In recent weeks, the central Israel town of Beit Shemesh has seen increased violence by ultra-religious men, attacking women and girls, who they feel have been dressed in an immodest manner.

These men have resorted to cursing, spitting, and even rock-throwing. Signs have been hung in the town center instructing women not to “dally in the street.”

The situation in the town was brought to the forefront of Israeli public discourse, this weekend in a Channel 2 exposé, aired this Friday, about a 8-year-old girl who is afraid to go to her school – located a mere 300 meters from her house – because of the violence she had experienced by men, who felt the religious girl’s attire was not modest enough.

The exposé led Tsviki Levin, an actor with the Beit Lessin theater group, to start a Facebook group titled “A thousand Israelis going to Beit Shemesh to protect little Naama,” which already has more than 5,500 members.

“I opened the Facebook group to help Naama but she is just a symbol for something bigger and more acute and dangerous for all of Israeli society.” Levin said on Friday.

“There are hundreds of women and girls like her, paying the price of exclusion, intimidation, and humiliation, from extremist religious groups.”

Prime Minister Benjamin Netanyahu spoke with Public Security Minister Yitzhak Aharonovitch, on Saturday, and asked him to instruct the police to take decisive action against the exclusion of women from Israel’s public sphere.

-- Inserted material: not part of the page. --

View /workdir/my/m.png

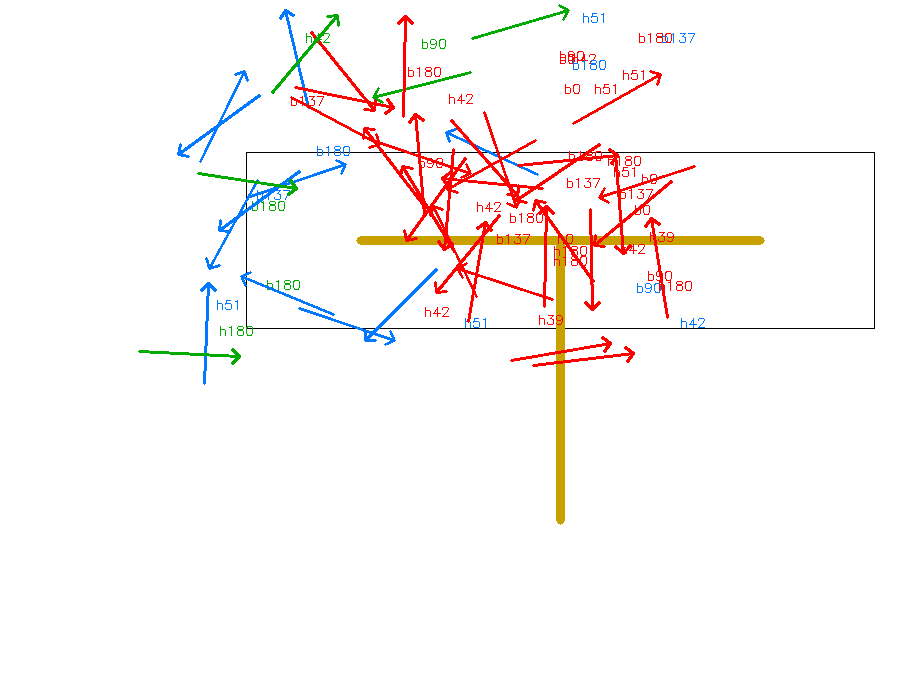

Later on Saturday, Netanyahu spoke with Attorney General Yehuda Weinstein, and inquired whether the laws regarding the exclusion of women in Israel’s local municipalities were being enforced.

In recent weeks, a number of controversial incidents have spurred the discussion over women’s equality in the public arena. The debate started following the refusal of a number of IDF soldiers to listen to a female soldier singing.

The debate continued with protests over the removal of images of women from advertisements and on buses in Jerusalem, disagreement on a public bus where women are forced to sit separately from men at the back of the vehicle, and a number of cases of segregation between the sexes in public places, such as at medical centers.